Réunion du 15 décembre 2010 à 9h30
Commission des finances, de l’économie générale et du contrôle budgétaire

Photo issue du site de l'Assemblée nationale ou de WikipediaYves Deniaud, Président du Conseil de l'immobilier de l'état :

Comme vous venez de le rappeler, la nouvelle politique immobilière de l'État est née ici, dans la salle de notre Commission. Certes, entre 2002 et 2005, le gouvernement avait pris quelques initiatives pour dynamiser sa politique immobilière. Notamment, le Premier ministre Jean-Pierre Raffarin avait demandé à l'inspection générale des finances et à une mission présidée par M. Olivier Debains des propositions pour améliorer la situation. Nombreux étaient ceux qui pensaient que cette politique ne fonctionnait pas correctement, sans toutefois prendre la mesure réelle de l'étendue de ce qu'il faut bien appeler un désastre. En résulteront notamment la création d'une mission interministérielle pour la valorisation du patrimoine de l'État et une adaptation du cadre juridique de gestion.

En 2005, à la suite des dysfonctionnements constatés, notre commission des Finances a manifesté son intention de s'attaquer énergiquement à ce sujet. Pour mémoire, je pourrais citer les péripéties rocambolesques de l'immeuble dit des « Bons enfants » du ministère de la Culture, resté inoccupé pendant dix ans, après le départ vers Bercy des services du ministère de l'Économie. Donc, en 2005, la MEC a dressé un constat très sévère de la gestion du patrimoine immobilier de l'État. Elle a formulé des propositions, qui serviront de cadre aux réflexions et décisions ultérieures, parmi lesquelles je citerai particulièrement : l'affirmation du rôle de l'État propriétaire unique ; la nécessité de responsabiliser les ministères gestionnaires ; la création d'une structure spécifique, autonome, pour conduire la politique immobilière ; l'élaboration de schémas directeurs immobiliers ; l'instauration de loyers budgétaires ; le versement des produits de cession à un compte d'affectation spéciale.
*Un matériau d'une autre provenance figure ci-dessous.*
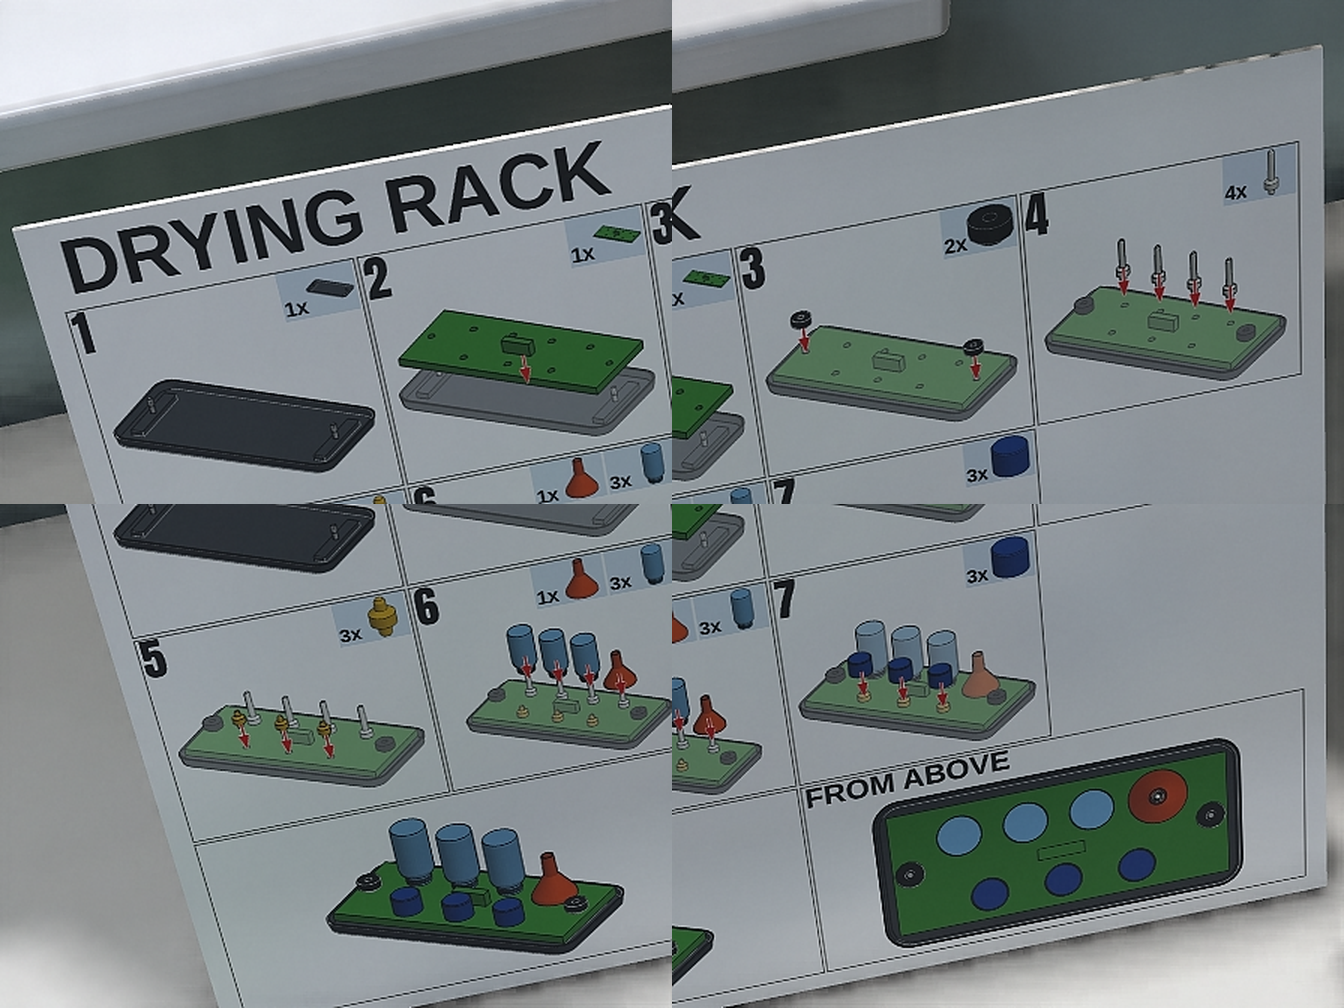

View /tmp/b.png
En 2006, à la suite d'une présentation en Conseil des ministres, les nouveaux principes de la politique immobilière de l'État ont été arrêtés. Ils ont conduit notamment à la création d'un Conseil de l'immobilier de l'État, qui a vocation à fournir des avis au ministre chargé du domaine, fonction assumée par le ministre du Budget et des comptes publics.
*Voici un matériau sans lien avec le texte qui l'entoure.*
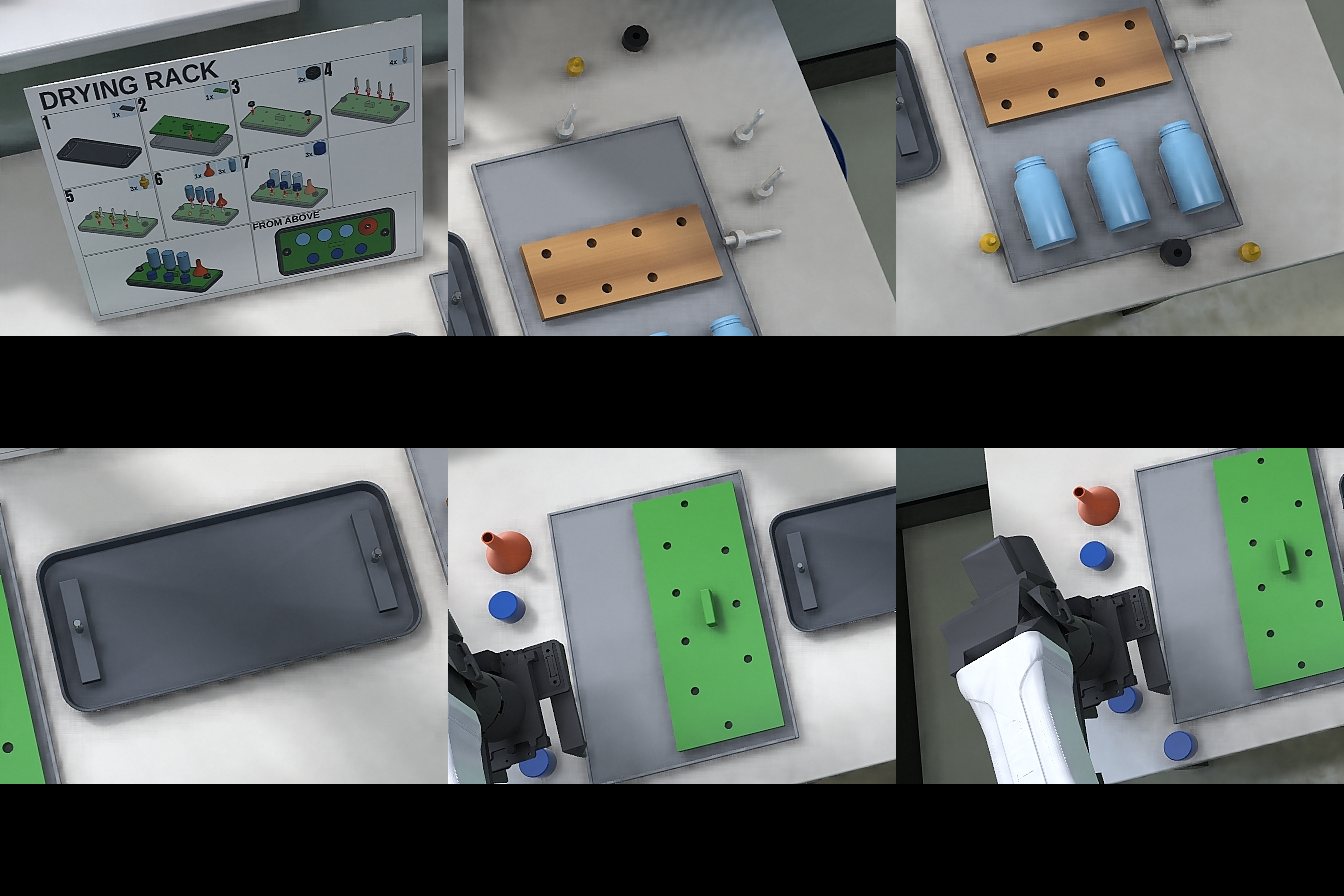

Le Conseil de l'immobilier de l'État a été installé le 19 juin 2006, pour une durée de cinq ans, avec une composition originale. Il comprend notamment des représentants du Parlement : trois députés et deux sénateurs. Deux députés et deux sénateurs sont désignés par les présidents de leur assemblée respective, la présence du troisième député relevant plus de l'usage selon lequel le Président du Conseil de l'immobilier de l'État, nommé par le ministre du Budget, est un parlementaire. Le premier président, de 2006 au printemps 2010, a été Georges Tron qui avait été rapporteur de la MEC. Bien que rien ne l'impose dans les textes, je suis donc le deuxième parlementaire à être nommé président du Conseil de l'immobilier de l'État. À mon sens, il est fondamental que cette tradition perdure, notamment pour assurer une réelle indépendance d'esprit et une liberté de parole au président du Conseil de l'immobilier de l'État, lesquelles ne seraient pas forcément assurées si un haut fonctionnaire venait à exercer cette responsabilité. Il s'agit là d'un gage de la réussite du Conseil de l'immobilier dans l'exercice de ses fonctions et missions.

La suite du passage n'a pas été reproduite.